The output of application is:
[Text=Annie CharacterOffsetBegin=0 CharacterOffsetEnd=5 PartOfSpeech=NNP Lemma=Annie NamedEntityTag=PERSON]
[Text=goes CharacterOffsetBegin=6 CharacterOffsetEnd=10 PartOfSpeech=VBZ Lemma=go NamedEntityTag=O]
[Text=to CharacterOffsetBegin=11 CharacterOffsetEnd=13 PartOfSpeech=TO Lemma=to NamedEntityTag=O]
[Text=school CharacterOffsetBegin=14 CharacterOffsetEnd=20 PartOfSpeech=NN Lemma=school NamedEntityTag=O]
[Text=. CharacterOffsetBegin=20 CharacterOffsetEnd=21 PartOfSpeech=. Lemma=. NamedEntityTag=O]
What is the correct approach to get the gender?
If your named entity recognizer outputs PERSON
for a token, you might use (or build if you don't have one) a gender classifier based on first names. As an example, see the Gender Identification section from the NLTK library tutorial pages. They use the following features:
- Last letter of name.
- First letter of name.
- Length of name (number of characters).
- Character unigram presence (boolean whether a character is in the name).
Though, I have a hunch that using character n-gram frequency---possibly up to character trigrams---will give you pretty good results.
There are a lot of approaches and one of them is outlined in nltk cookbook.

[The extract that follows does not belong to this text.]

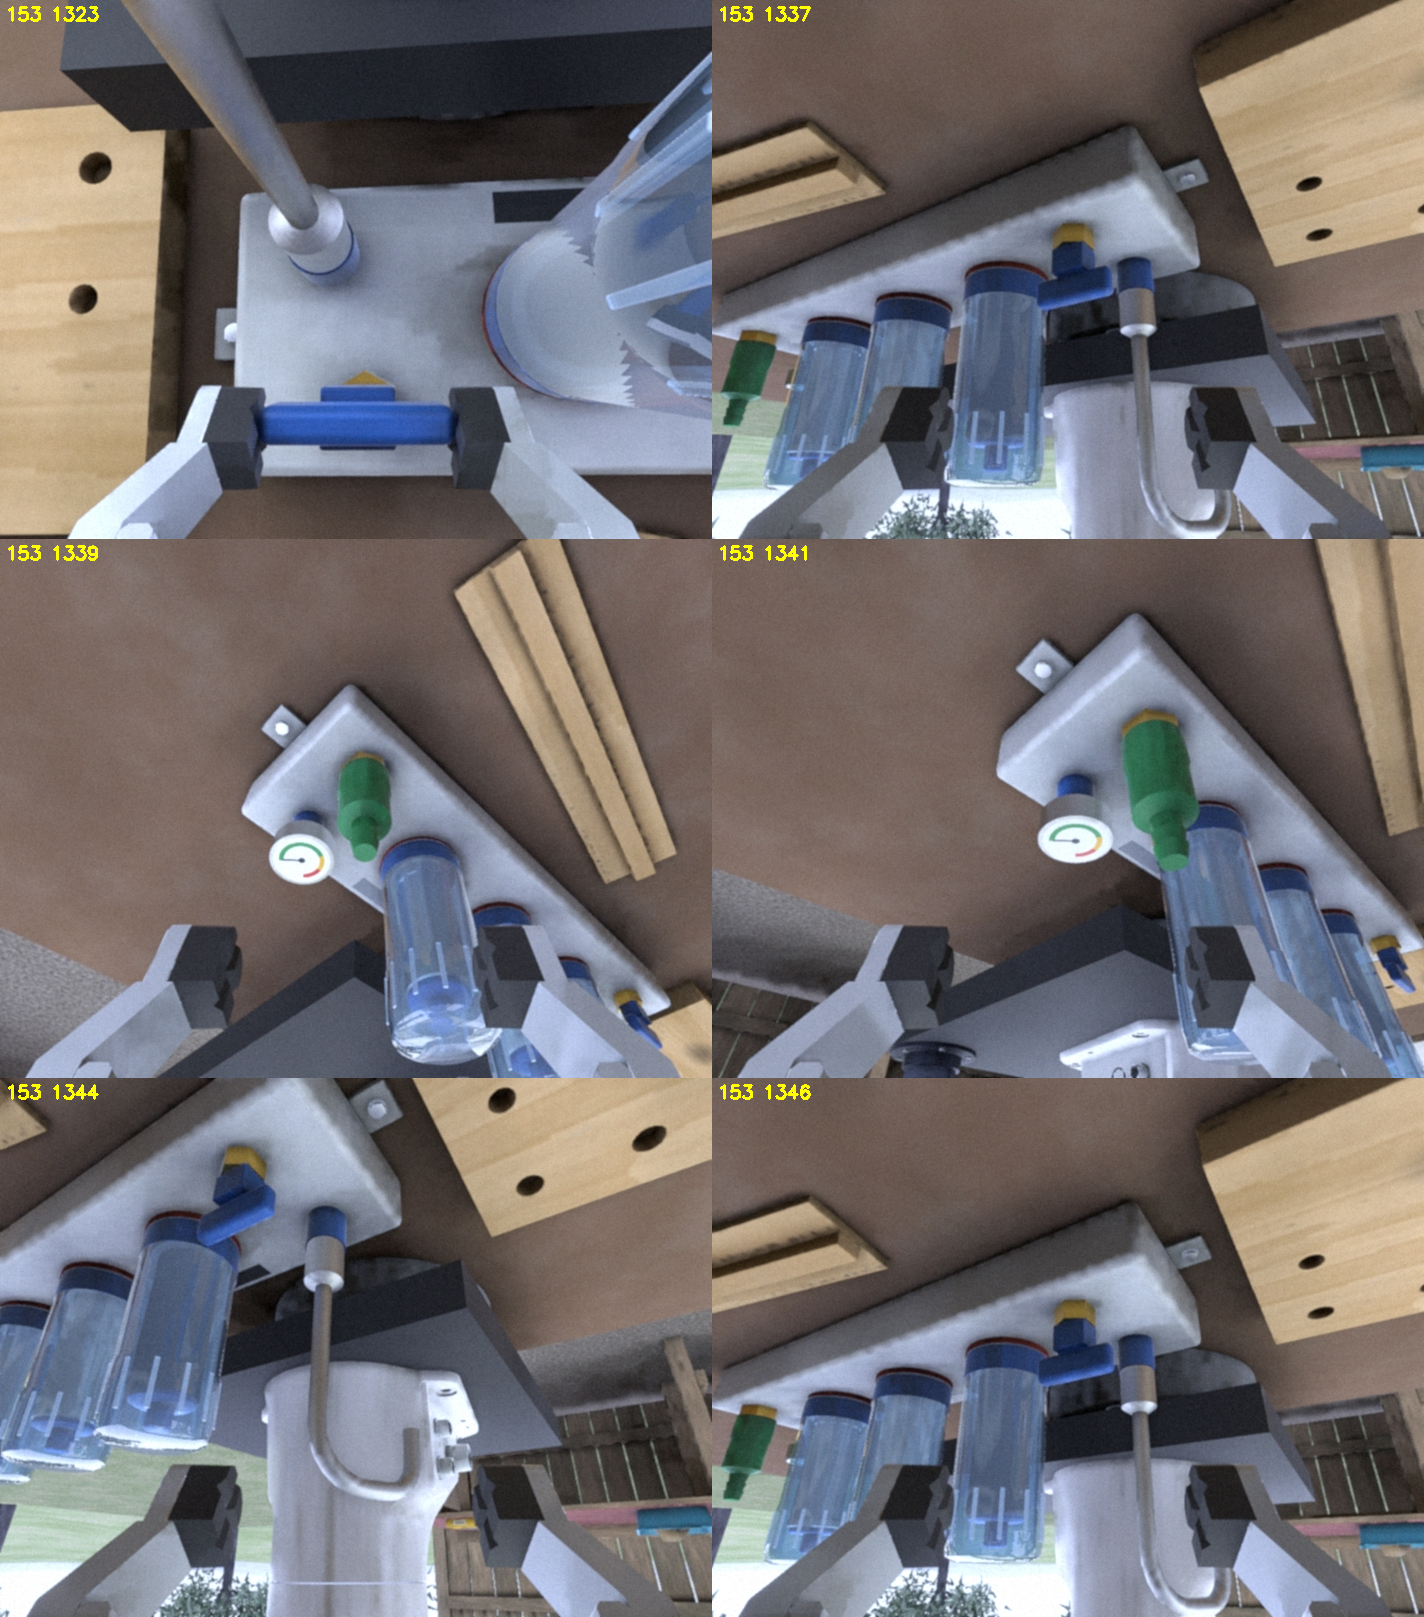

Basically you build a classifier that extract some features (first, last letter, first two, last two letters and so on) from a name and have a prediction based on these features.
import nltk
import random
def extract_features(name):
name = name.lower()
return {
'last_char': name[-1],
'last_two': name[-2:],
'last_three': name[-3:],
'first': name[0],
'first2': name[:1]
}
f_names = nltk.corpus.names.words('female.txt')
m_names = nltk.corpus.names.words('male.txt')
all_names = [(i, 'm') for i in m_names] + [(i, 'f') for i in f_names]
random.shuffle(all_names)
test_set = all_names[500:]
train_set= all_names[:500]
test_set_feat = [(extract_features(n), g) for n, g in test_set]
train_set_feat= [(extract_features(n), g) for n, g in train_set]
classifier = nltk.NaiveBayesClassifier.train(train_set_feat)
print nltk.classify.accuracy(classifier, test_set_feat)
This basic test gives you approximately 77% of accuracy.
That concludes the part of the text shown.